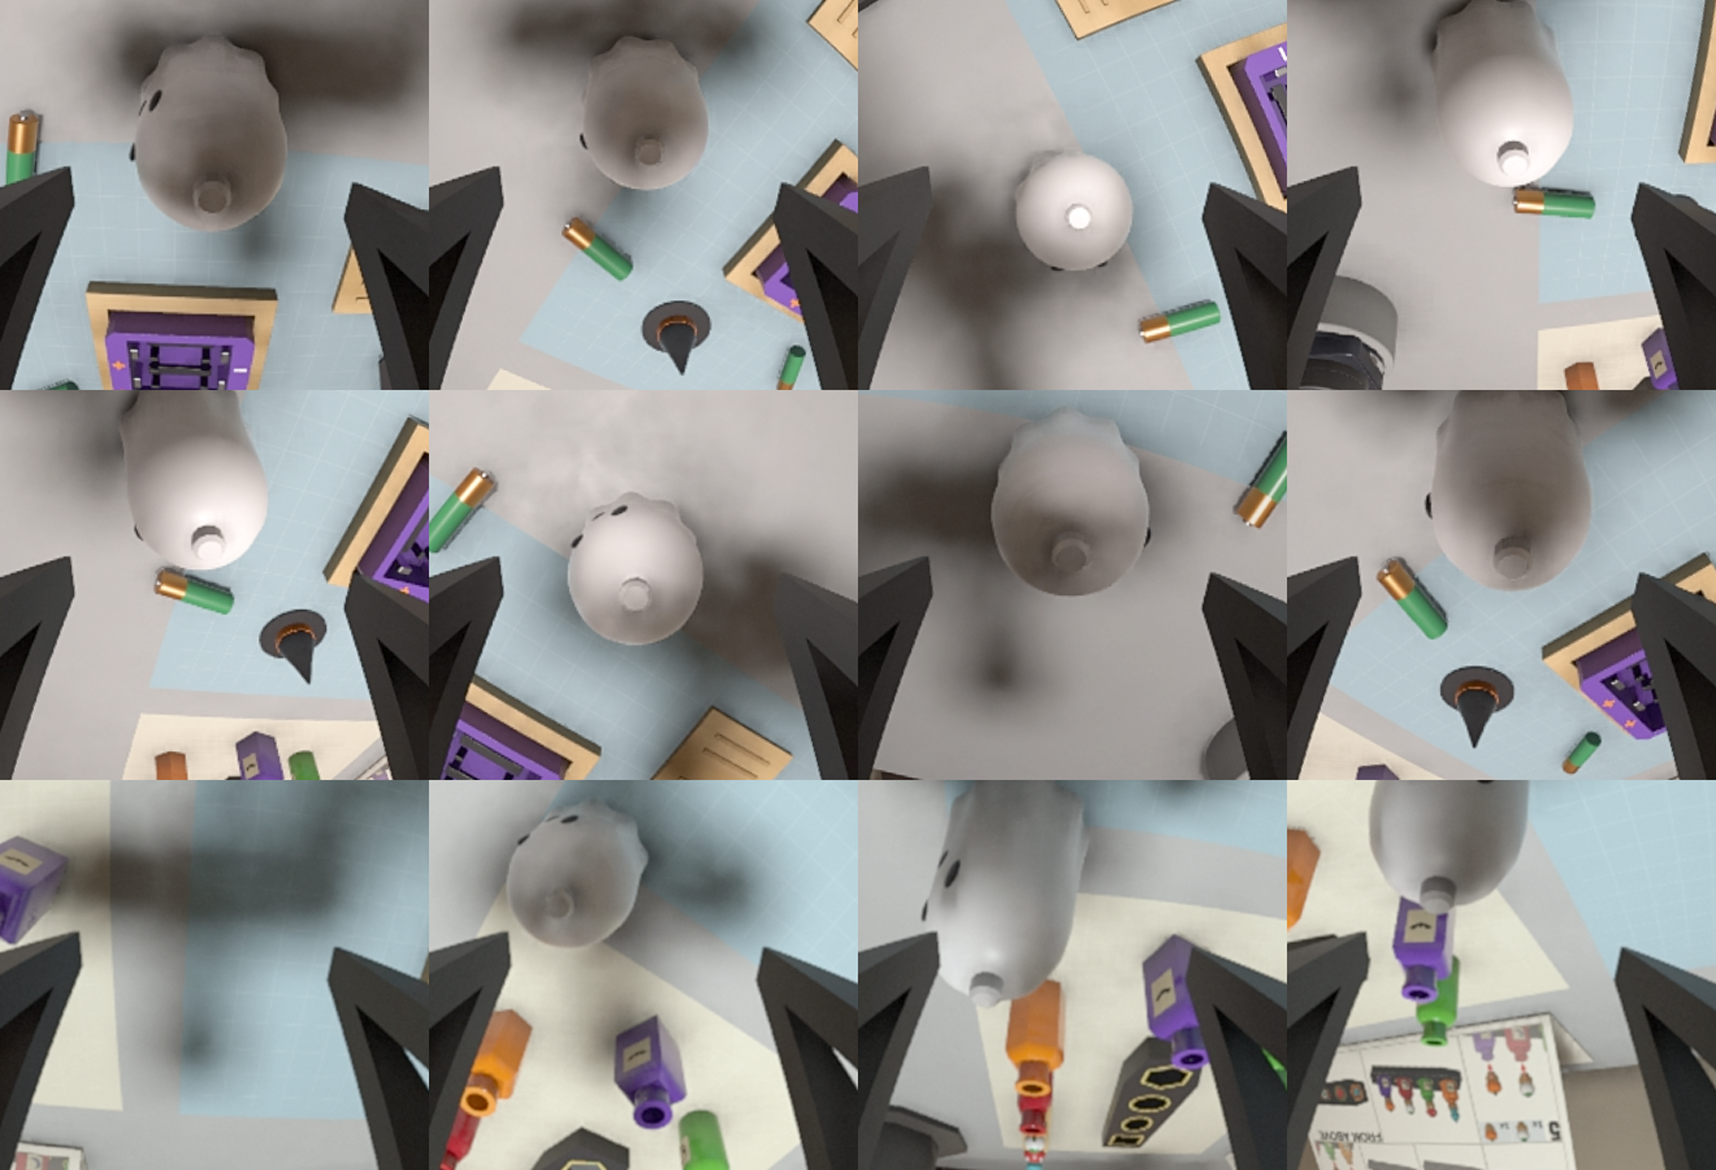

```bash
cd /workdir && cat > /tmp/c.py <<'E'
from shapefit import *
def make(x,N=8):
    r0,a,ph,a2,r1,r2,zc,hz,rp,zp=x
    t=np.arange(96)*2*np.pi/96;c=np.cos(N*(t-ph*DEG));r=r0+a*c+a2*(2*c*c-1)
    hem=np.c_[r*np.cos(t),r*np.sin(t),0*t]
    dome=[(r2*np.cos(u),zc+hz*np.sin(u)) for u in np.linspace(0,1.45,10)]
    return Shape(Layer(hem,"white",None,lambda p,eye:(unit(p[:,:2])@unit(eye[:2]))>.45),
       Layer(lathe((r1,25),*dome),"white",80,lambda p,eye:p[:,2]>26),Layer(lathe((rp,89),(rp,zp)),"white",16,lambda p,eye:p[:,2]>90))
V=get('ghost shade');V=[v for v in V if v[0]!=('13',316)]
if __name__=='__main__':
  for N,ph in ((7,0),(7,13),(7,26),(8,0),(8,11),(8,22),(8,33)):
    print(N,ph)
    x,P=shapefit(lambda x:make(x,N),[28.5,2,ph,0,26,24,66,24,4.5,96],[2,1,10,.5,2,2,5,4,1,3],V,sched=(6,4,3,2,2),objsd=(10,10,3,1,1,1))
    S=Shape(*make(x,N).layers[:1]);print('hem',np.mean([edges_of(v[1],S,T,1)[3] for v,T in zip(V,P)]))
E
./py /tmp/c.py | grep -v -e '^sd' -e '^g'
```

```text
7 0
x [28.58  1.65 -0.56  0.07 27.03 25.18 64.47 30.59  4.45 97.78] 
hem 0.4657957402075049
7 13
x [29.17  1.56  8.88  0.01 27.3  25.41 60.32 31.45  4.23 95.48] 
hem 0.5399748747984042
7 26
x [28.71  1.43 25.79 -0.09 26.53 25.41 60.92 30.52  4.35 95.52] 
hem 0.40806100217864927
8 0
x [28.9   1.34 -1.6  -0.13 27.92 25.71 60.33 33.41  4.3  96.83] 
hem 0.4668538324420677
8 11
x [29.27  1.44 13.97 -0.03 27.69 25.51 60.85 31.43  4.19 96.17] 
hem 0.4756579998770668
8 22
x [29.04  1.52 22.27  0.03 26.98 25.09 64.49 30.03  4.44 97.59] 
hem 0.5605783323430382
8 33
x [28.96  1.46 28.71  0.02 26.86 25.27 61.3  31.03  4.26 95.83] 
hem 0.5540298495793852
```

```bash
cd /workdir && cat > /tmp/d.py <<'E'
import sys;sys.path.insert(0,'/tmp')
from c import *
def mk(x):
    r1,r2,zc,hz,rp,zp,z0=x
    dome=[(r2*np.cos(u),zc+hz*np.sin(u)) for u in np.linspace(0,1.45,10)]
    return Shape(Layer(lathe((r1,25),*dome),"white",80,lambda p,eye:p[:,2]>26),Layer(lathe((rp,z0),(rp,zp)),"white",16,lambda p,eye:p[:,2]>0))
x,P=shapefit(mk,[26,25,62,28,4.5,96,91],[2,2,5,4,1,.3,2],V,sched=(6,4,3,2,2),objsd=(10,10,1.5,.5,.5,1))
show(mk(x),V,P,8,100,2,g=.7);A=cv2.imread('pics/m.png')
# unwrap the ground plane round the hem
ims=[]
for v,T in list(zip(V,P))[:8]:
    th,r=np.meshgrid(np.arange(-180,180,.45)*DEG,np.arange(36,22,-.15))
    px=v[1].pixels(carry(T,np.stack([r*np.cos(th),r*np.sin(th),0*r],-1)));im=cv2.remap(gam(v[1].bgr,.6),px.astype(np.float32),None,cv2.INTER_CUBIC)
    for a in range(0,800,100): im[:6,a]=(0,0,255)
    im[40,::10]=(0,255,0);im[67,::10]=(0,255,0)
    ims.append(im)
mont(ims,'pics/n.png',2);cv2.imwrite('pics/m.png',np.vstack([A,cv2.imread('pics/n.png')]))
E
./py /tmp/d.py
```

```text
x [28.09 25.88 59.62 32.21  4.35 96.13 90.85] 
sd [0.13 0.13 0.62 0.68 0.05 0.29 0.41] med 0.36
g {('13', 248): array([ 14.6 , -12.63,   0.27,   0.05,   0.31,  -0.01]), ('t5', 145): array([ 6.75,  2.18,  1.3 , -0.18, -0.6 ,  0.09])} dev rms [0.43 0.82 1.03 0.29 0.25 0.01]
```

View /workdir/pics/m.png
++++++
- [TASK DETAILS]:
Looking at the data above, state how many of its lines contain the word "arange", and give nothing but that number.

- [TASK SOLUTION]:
2